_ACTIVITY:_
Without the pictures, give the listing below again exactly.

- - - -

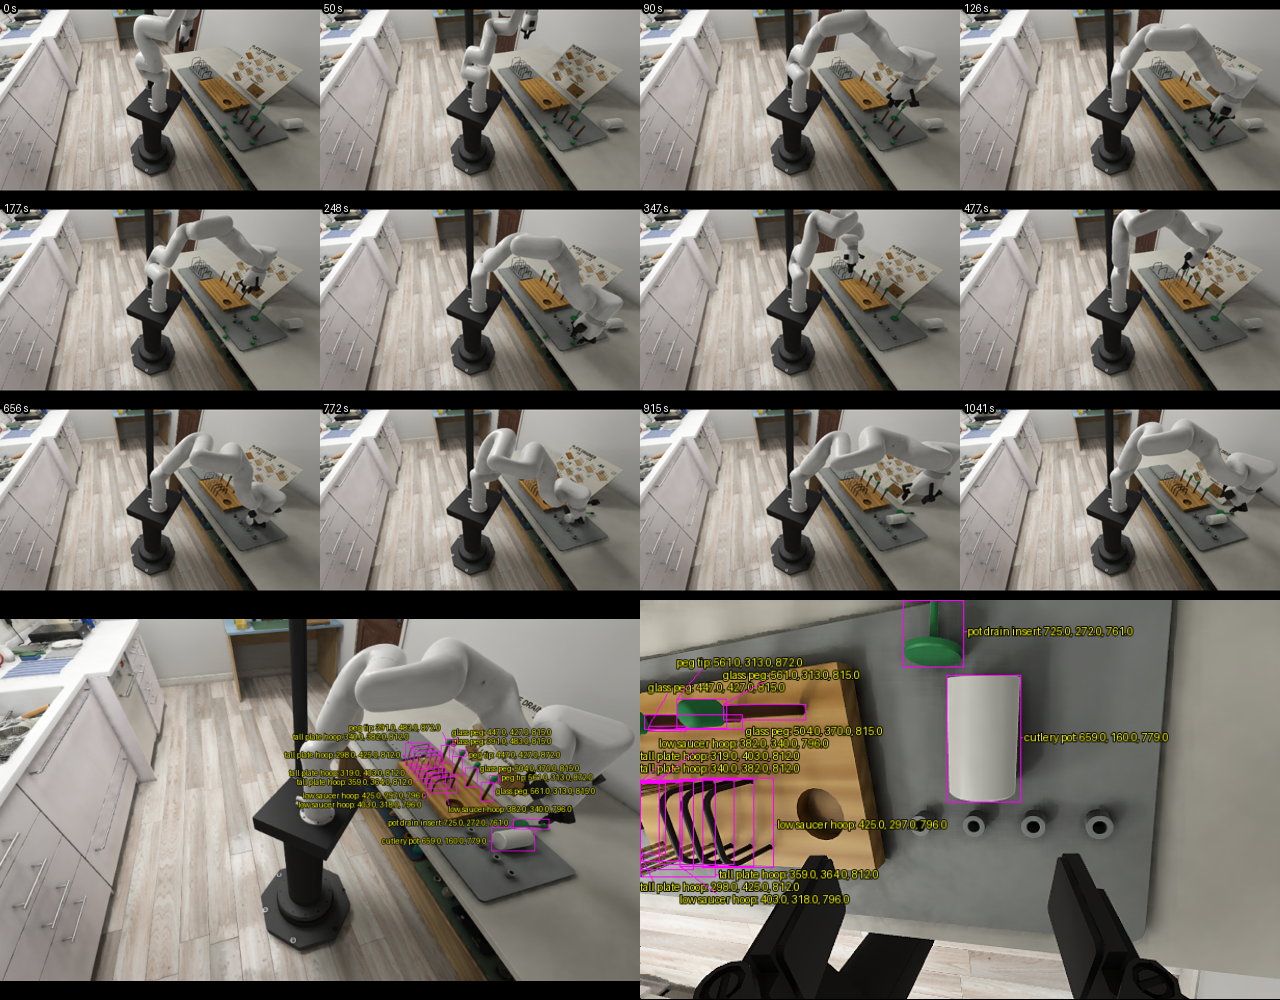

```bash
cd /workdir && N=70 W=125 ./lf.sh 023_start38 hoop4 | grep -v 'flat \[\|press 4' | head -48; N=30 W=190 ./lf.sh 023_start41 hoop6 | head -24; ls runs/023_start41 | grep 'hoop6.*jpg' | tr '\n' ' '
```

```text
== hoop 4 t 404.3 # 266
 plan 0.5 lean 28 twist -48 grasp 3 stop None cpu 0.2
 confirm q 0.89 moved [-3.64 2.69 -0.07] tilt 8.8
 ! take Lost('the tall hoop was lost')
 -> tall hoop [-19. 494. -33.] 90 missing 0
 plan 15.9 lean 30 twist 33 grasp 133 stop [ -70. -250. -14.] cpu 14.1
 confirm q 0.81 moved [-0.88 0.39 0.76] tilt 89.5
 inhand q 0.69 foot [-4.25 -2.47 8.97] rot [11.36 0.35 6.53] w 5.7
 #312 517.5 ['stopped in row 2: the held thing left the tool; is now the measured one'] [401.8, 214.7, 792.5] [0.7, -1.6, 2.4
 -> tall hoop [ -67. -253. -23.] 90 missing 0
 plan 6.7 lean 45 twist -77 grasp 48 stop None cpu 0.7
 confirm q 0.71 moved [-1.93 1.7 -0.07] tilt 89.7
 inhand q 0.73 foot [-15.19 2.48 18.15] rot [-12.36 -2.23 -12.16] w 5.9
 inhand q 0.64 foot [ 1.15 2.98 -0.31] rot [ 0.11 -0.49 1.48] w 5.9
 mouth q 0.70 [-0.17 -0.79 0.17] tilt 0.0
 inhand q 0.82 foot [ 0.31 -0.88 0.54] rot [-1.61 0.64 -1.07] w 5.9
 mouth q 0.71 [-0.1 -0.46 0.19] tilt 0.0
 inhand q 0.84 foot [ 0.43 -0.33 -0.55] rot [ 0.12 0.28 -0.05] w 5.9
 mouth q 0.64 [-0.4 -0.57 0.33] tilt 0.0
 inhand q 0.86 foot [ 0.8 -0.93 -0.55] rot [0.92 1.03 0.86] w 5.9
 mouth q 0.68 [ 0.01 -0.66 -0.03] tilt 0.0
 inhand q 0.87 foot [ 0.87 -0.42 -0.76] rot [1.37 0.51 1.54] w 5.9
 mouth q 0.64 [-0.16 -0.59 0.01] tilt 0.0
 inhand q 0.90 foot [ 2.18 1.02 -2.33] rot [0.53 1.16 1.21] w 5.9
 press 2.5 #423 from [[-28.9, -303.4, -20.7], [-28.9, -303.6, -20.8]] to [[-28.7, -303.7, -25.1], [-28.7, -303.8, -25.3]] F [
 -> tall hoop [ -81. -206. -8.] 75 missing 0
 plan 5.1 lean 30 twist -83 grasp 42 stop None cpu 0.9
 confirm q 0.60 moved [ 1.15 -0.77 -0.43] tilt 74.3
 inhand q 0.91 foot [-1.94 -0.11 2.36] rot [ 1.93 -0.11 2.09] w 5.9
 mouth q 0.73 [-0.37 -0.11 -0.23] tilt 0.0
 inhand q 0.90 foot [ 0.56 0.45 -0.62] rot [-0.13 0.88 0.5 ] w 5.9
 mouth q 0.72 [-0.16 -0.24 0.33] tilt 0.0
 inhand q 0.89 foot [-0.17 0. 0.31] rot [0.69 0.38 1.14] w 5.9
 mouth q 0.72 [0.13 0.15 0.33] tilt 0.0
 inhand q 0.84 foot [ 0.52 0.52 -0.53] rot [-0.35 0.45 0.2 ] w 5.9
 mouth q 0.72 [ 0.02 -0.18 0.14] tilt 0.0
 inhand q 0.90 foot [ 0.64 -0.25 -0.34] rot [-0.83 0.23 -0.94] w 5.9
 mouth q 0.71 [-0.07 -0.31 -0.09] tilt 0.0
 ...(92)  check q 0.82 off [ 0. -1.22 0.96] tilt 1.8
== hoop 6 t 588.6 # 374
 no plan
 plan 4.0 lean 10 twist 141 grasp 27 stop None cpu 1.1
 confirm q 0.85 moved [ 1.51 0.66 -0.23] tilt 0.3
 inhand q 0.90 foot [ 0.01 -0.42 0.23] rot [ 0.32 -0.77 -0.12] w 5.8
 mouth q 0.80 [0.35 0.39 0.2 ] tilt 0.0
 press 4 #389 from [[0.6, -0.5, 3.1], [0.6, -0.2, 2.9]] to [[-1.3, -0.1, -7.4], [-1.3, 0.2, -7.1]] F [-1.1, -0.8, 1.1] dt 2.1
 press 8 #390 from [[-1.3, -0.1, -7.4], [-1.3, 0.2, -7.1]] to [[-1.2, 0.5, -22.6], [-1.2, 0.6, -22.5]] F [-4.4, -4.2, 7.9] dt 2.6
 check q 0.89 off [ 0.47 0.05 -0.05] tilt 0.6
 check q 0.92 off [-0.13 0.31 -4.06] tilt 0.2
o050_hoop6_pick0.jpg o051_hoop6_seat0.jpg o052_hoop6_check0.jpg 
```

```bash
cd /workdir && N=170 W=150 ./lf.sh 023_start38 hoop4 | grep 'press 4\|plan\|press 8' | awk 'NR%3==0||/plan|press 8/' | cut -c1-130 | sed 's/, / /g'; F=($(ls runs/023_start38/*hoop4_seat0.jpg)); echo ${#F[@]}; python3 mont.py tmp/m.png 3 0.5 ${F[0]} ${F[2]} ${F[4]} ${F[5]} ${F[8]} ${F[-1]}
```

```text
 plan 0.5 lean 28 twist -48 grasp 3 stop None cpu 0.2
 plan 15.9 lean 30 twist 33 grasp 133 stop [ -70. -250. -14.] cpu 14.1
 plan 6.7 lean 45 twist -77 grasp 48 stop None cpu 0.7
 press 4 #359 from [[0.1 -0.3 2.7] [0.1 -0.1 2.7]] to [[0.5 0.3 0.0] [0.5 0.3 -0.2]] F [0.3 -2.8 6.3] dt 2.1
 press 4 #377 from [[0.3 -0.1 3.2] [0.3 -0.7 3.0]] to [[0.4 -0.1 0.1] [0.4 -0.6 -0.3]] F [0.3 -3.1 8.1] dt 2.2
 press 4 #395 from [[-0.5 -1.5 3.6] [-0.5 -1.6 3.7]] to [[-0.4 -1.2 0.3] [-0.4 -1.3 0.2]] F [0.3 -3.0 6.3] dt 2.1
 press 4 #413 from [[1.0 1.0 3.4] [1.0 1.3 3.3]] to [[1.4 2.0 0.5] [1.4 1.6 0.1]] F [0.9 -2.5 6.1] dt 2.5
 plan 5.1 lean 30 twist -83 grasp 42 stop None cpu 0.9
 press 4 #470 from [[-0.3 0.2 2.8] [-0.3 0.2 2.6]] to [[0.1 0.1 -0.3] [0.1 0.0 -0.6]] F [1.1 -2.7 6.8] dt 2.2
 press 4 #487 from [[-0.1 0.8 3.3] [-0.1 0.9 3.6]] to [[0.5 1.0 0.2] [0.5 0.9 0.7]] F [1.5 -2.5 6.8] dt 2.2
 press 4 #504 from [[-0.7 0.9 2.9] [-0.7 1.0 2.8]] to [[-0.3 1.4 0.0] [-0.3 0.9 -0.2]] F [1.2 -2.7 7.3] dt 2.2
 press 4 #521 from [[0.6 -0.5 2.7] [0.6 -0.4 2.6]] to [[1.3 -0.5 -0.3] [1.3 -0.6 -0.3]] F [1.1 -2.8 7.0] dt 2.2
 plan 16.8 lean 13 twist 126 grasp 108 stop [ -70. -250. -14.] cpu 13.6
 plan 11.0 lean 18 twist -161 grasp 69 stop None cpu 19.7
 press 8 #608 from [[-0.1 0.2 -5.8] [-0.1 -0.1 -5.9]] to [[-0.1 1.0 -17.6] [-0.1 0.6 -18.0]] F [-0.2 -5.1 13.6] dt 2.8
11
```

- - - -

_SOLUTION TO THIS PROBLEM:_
```bash
cd /workdir && N=70 W=125 ./lf.sh 023_start38 hoop4 | grep -v 'flat \[\|press 4' | head -48; N=30 W=190 ./lf.sh 023_start41 hoop6 | head -24; ls runs/023_start41 | grep 'hoop6.*jpg' | tr '\n' ' '
```

```text
== hoop 4 t 404.3 # 266
 plan 0.5 lean 28 twist -48 grasp 3 stop None cpu 0.2
 confirm q 0.89 moved [-3.64 2.69 -0.07] tilt 8.8
 ! take Lost('the tall hoop was lost')
 -> tall hoop [-19. 494. -33.] 90 missing 0
 plan 15.9 lean 30 twist 33 grasp 133 stop [ -70. -250. -14.] cpu 14.1
 confirm q 0.81 moved [-0.88 0.39 0.76] tilt 89.5
 inhand q 0.69 foot [-4.25 -2.47 8.97] rot [11.36 0.35 6.53] w 5.7
 #312 517.5 ['stopped in row 2: the held thing left the tool; is now the measured one'] [401.8, 214.7, 792.5] [0.7, -1.6, 2.4
 -> tall hoop [ -67. -253. -23.] 90 missing 0
 plan 6.7 lean 45 twist -77 grasp 48 stop None cpu 0.7
 confirm q 0.71 moved [-1.93 1.7 -0.07] tilt 89.7
 inhand q 0.73 foot [-15.19 2.48 18.15] rot [-12.36 -2.23 -12.16] w 5.9
 inhand q 0.64 foot [ 1.15 2.98 -0.31] rot [ 0.11 -0.49 1.48] w 5.9
 mouth q 0.70 [-0.17 -0.79 0.17] tilt 0.0
 inhand q 0.82 foot [ 0.31 -0.88 0.54] rot [-1.61 0.64 -1.07] w 5.9
 mouth q 0.71 [-0.1 -0.46 0.19] tilt 0.0
 inhand q 0.84 foot [ 0.43 -0.33 -0.55] rot [ 0.12 0.28 -0.05] w 5.9
 mouth q 0.64 [-0.4 -0.57 0.33] tilt 0.0
 inhand q 0.86 foot [ 0.8 -0.93 -0.55] rot [0.92 1.03 0.86] w 5.9
 mouth q 0.68 [ 0.01 -0.66 -0.03] tilt 0.0
 inhand q 0.87 foot [ 0.87 -0.42 -0.76] rot [1.37 0.51 1.54] w 5.9
 mouth q 0.64 [-0.16 -0.59 0.01] tilt 0.0
 inhand q 0.90 foot [ 2.18 1.02 -2.33] rot [0.53 1.16 1.21] w 5.9
 press 2.5 #423 from [[-28.9, -303.4, -20.7], [-28.9, -303.6, -20.8]] to [[-28.7, -303.7, -25.1], [-28.7, -303.8, -25.3]] F [
 -> tall hoop [ -81. -206. -8.] 75 missing 0
 plan 5.1 lean 30 twist -83 grasp 42 stop None cpu 0.9
 confirm q 0.60 moved [ 1.15 -0.77 -0.43] tilt 74.3
 inhand q 0.91 foot [-1.94 -0.11 2.36] rot [ 1.93 -0.11 2.09] w 5.9
 mouth q 0.73 [-0.37 -0.11 -0.23] tilt 0.0
 inhand q 0.90 foot [ 0.56 0.45 -0.62] rot [-0.13 0.88 0.5 ] w 5.9
 mouth q 0.72 [-0.16 -0.24 0.33] tilt 0.0
 inhand q 0.89 foot [-0.17 0. 0.31] rot [0.69 0.38 1.14] w 5.9
 mouth q 0.72 [0.13 0.15 0.33] tilt 0.0
 inhand q 0.84 foot [ 0.52 0.52 -0.53] rot [-0.35 0.45 0.2 ] w 5.9
 mouth q 0.72 [ 0.02 -0.18 0.14] tilt 0.0
 inhand q 0.90 foot [ 0.64 -0.25 -0.34] rot [-0.83 0.23 -0.94] w 5.9
 mouth q 0.71 [-0.07 -0.31 -0.09] tilt 0.0
 ...(92)  check q 0.82 off [ 0. -1.22 0.96] tilt 1.8
== hoop 6 t 588.6 # 374
 no plan
 plan 4.0 lean 10 twist 141 grasp 27 stop None cpu 1.1
 confirm q 0.85 moved [ 1.51 0.66 -0.23] tilt 0.3
 inhand q 0.90 foot [ 0.01 -0.42 0.23] rot [ 0.32 -0.77 -0.12] w 5.8
 mouth q 0.80 [0.35 0.39 0.2 ] tilt 0.0
 press 4 #389 from [[0.6, -0.5, 3.1], [0.6, -0.2, 2.9]] to [[-1.3, -0.1, -7.4], [-1.3, 0.2, -7.1]] F [-1.1, -0.8, 1.1] dt 2.1
 press 8 #390 from [[-1.3, -0.1, -7.4], [-1.3, 0.2, -7.1]] to [[-1.2, 0.5, -22.6], [-1.2, 0.6, -22.5]] F [-4.4, -4.2, 7.9] dt 2.6
 check q 0.89 off [ 0.47 0.05 -0.05] tilt 0.6
 check q 0.92 off [-0.13 0.31 -4.06] tilt 0.2
o050_hoop6_pick0.jpg o051_hoop6_seat0.jpg o052_hoop6_check0.jpg 
```

```bash
cd /workdir && N=170 W=150 ./lf.sh 023_start38 hoop4 | grep 'press 4\|plan\|press 8' | awk 'NR%3==0||/plan|press 8/' | cut -c1-130 | sed 's/, / /g'; F=($(ls runs/023_start38/*hoop4_seat0.jpg)); echo ${#F[@]}; python3 mont.py tmp/m.png 3 0.5 ${F[0]} ${F[2]} ${F[4]} ${F[5]} ${F[8]} ${F[-1]}
```

```text
 plan 0.5 lean 28 twist -48 grasp 3 stop None cpu 0.2
 plan 15.9 lean 30 twist 33 grasp 133 stop [ -70. -250. -14.] cpu 14.1
 plan 6.7 lean 45 twist -77 grasp 48 stop None cpu 0.7
 press 4 #359 from [[0.1 -0.3 2.7] [0.1 -0.1 2.7]] to [[0.5 0.3 0.0] [0.5 0.3 -0.2]] F [0.3 -2.8 6.3] dt 2.1
 press 4 #377 from [[0.3 -0.1 3.2] [0.3 -0.7 3.0]] to [[0.4 -0.1 0.1] [0.4 -0.6 -0.3]] F [0.3 -3.1 8.1] dt 2.2
 press 4 #395 from [[-0.5 -1.5 3.6] [-0.5 -1.6 3.7]] to [[-0.4 -1.2 0.3] [-0.4 -1.3 0.2]] F [0.3 -3.0 6.3] dt 2.1
 press 4 #413 from [[1.0 1.0 3.4] [1.0 1.3 3.3]] to [[1.4 2.0 0.5] [1.4 1.6 0.1]] F [0.9 -2.5 6.1] dt 2.5
 plan 5.1 lean 30 twist -83 grasp 42 stop None cpu 0.9
 press 4 #470 from [[-0.3 0.2 2.8] [-0.3 0.2 2.6]] to [[0.1 0.1 -0.3] [0.1 0.0 -0.6]] F [1.1 -2.7 6.8] dt 2.2
 press 4 #487 from [[-0.1 0.8 3.3] [-0.1 0.9 3.6]] to [[0.5 1.0 0.2] [0.5 0.9 0.7]] F [1.5 -2.5 6.8] dt 2.2
 press 4 #504 from [[-0.7 0.9 2.9] [-0.7 1.0 2.8]] to [[-0.3 1.4 0.0] [-0.3 0.9 -0.2]] F [1.2 -2.7 7.3] dt 2.2
 press 4 #521 from [[0.6 -0.5 2.7] [0.6 -0.4 2.6]] to [[1.3 -0.5 -0.3] [1.3 -0.6 -0.3]] F [1.1 -2.8 7.0] dt 2.2
 plan 16.8 lean 13 twist 126 grasp 108 stop [ -70. -250. -14.] cpu 13.6
 plan 11.0 lean 18 twist -161 grasp 69 stop None cpu 19.7
 press 8 #608 from [[-0.1 0.2 -5.8] [-0.1 -0.1 -5.9]] to [[-0.1 1.0 -17.6] [-0.1 0.6 -18.0]] F [-0.2 -5.1 13.6] dt 2.8
11
```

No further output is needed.